Contoh lain adalah peperangan. Dalam peperangan kita tidak cukup mengetahui bahwa sebab kemenangan adalah mempersiapkan kekuatan dengan hanya mengumpulkan senjata saja. Lebih dari itu kita juga harus mengetahui strategi perang mutakhir dengan tingkat yang paling tinggi, juga mengetahui penentuan langkah-langkah penyerangan militer dan langkah-langkah dalam mempertahankan diri. Disamping itu kita juga harus mengetahui informasi tentang musuh sekaligus titik-titik kelemahannya, harus menjaga seluruh benteng pertahanan yang mungkin ditembus musuh, serta harus mendorong semangat perang para pasukan dan memotivasinya untuk syahid di jalan Allah. Semua itu termasuk upaya mengaitkan persiapan (sebab) dengan kemenangan (akibat) secara benar.

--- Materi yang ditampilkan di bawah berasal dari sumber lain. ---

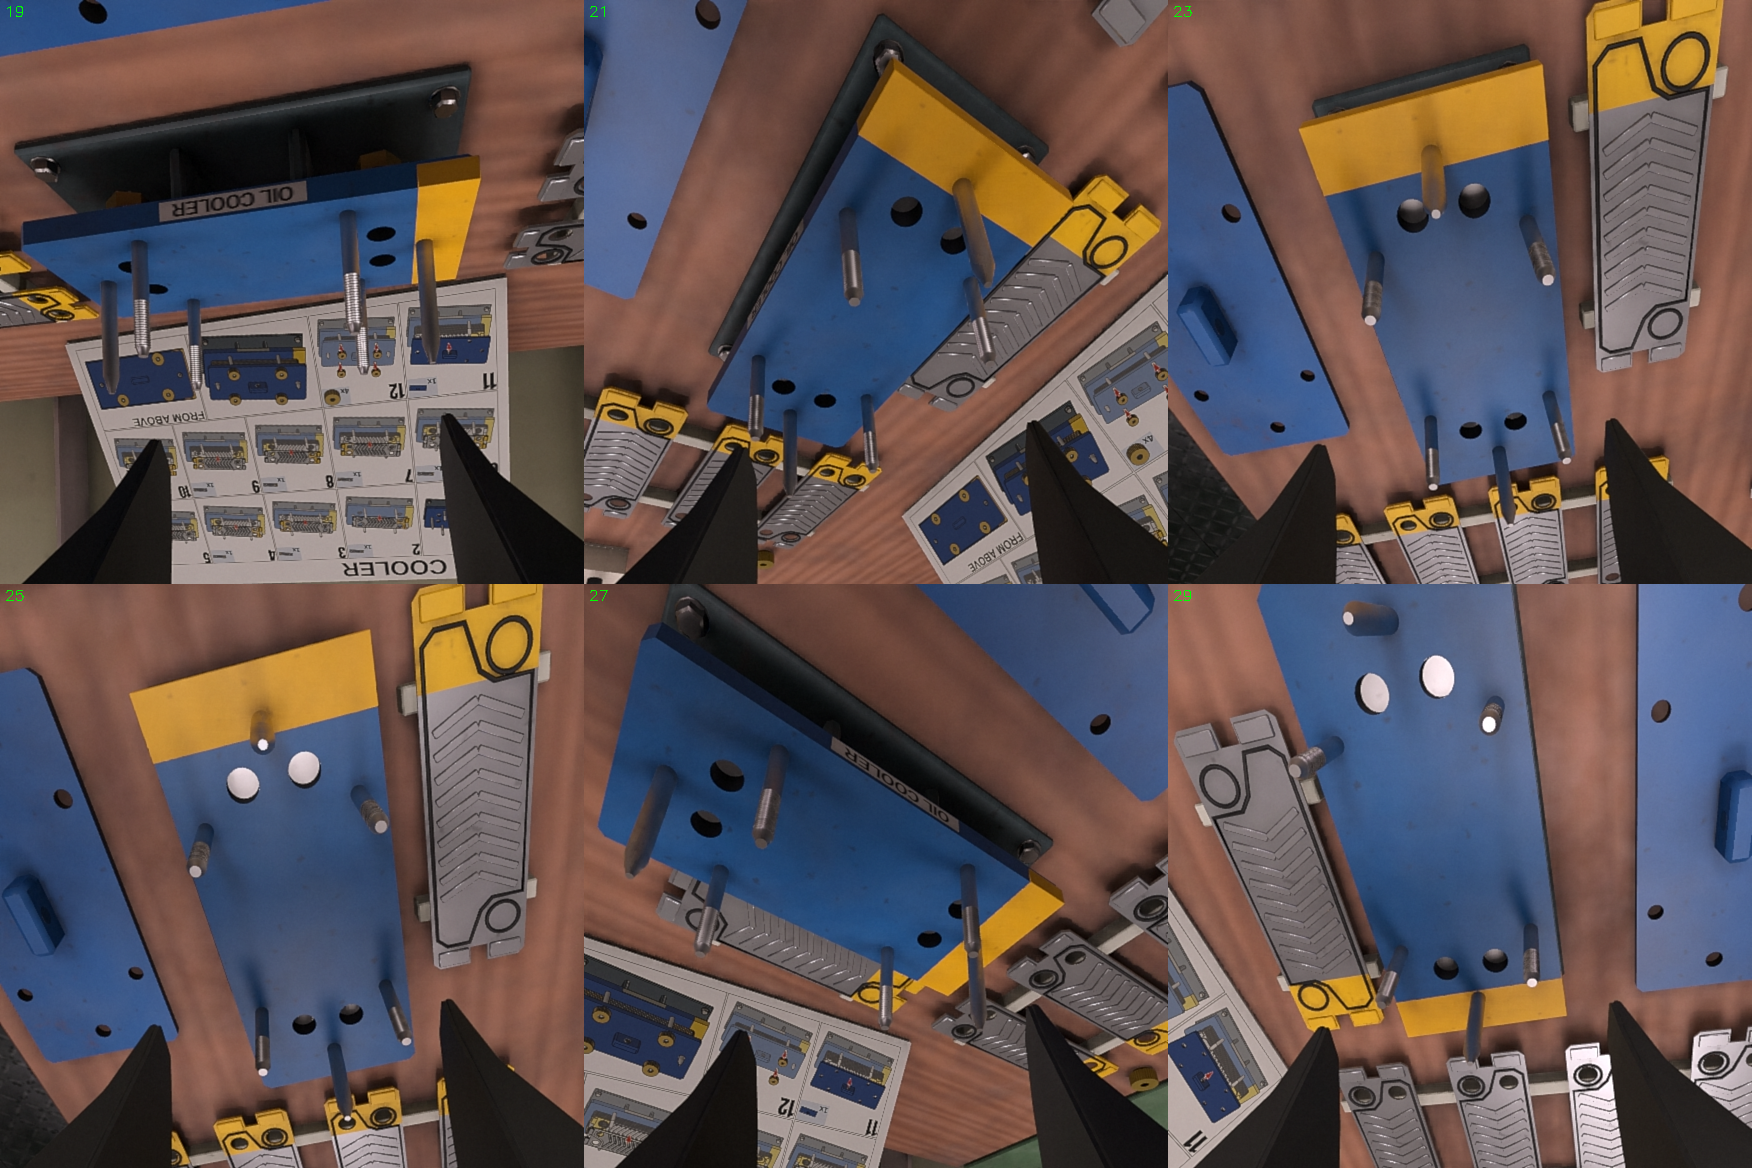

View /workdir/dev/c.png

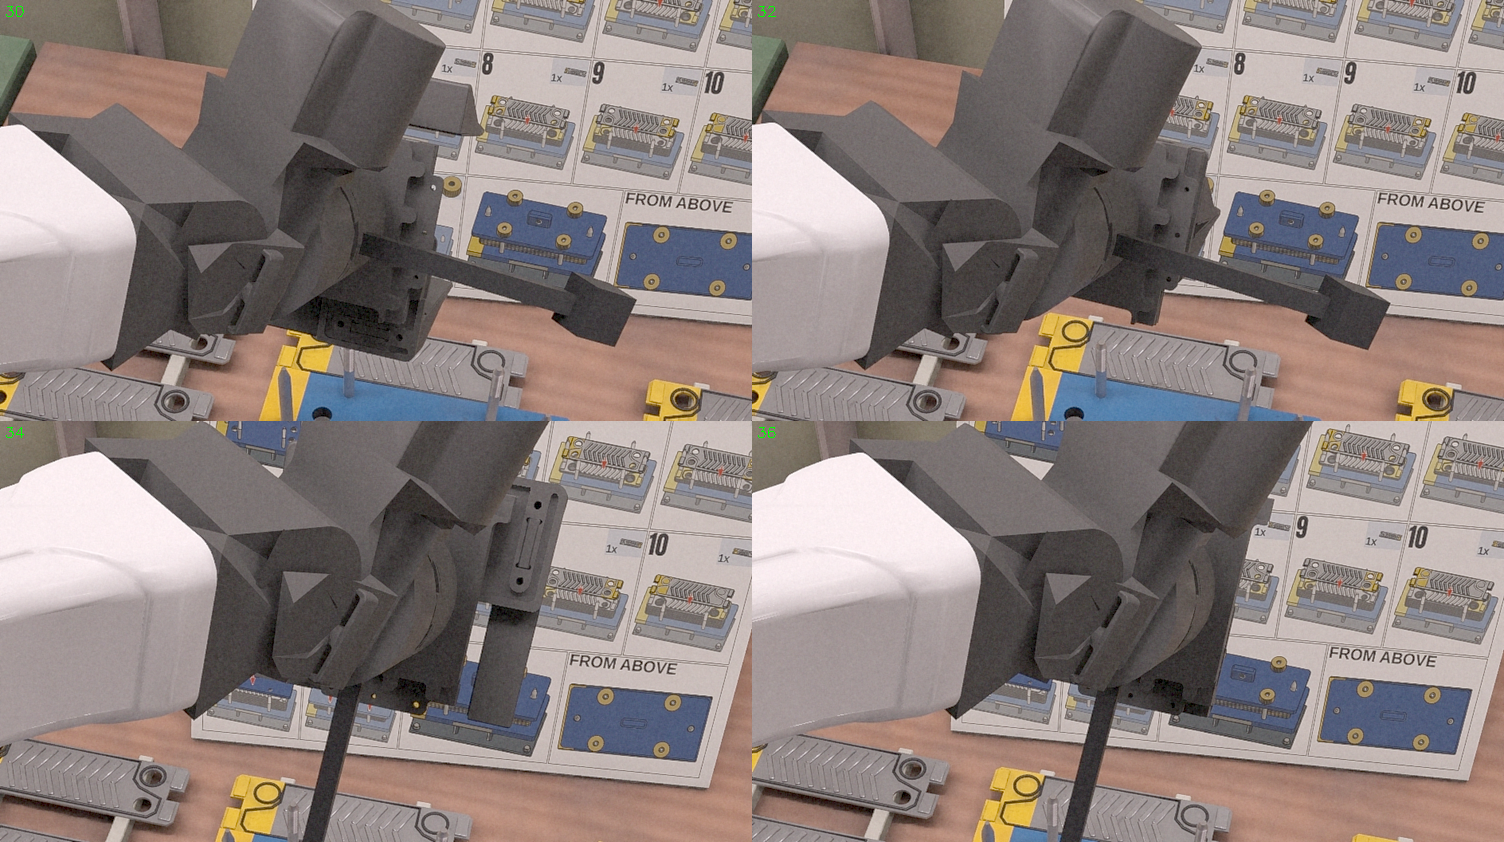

Contoh lain lagi adalah dalam hal kekuasaan. Sebab keberhasilan dalam mengambil alih pemerintahan adalah adanya akses menuju kekuasaan. Pengaitan yang benar antara akses menuju kekuasaan dengan mengambil alih pemerintahan menuntut adanya pengetahuan tentang seluruh potensi kekuasaan secara rinci dan deskriptif, serta pengetahuan tentang orang-orang yang memiliki pengaruh secara potensial satu persatu. Apabila kekuatan secara potensial ada pada satu kabilah misalnya, maka kita mesti meraih loyalitas kabilah tersebut agar bisa sampai pada pemerintahan. Meraih loyalitas mereka menuntut keharusan untuk meraih loyalitas pemimpinya atau para pelaksana kekuasaan pada kabilah tersebut. Apabila kekuasaan secara potensial ada di kalangan militer, maka kita harus meraih seluruh struktur yang ada di dalamnya, yang secara potensial dapat mengakses kekuasaan. Meraih bagian-bagian tersebut tentu saja harus melalui rekrutmen para pemimpinnya. Kelalaian dalam merekrut seluruh struktur atau ada satu bagian saja yang disepelekan dalam meraih loyalitas, berarti pengaitan itu tidak dipandang benar. Satu perkara ini saja cukup untuk bisa menghasilkan kegagalan total, bahkan kadangkala mengakibatkan bencana yang menghancurkan.
Dengan demikian, pengaitan yang benar antara sebab dan akibat merupakan keharusan agar bisa menjamin terwujudnya tujuan.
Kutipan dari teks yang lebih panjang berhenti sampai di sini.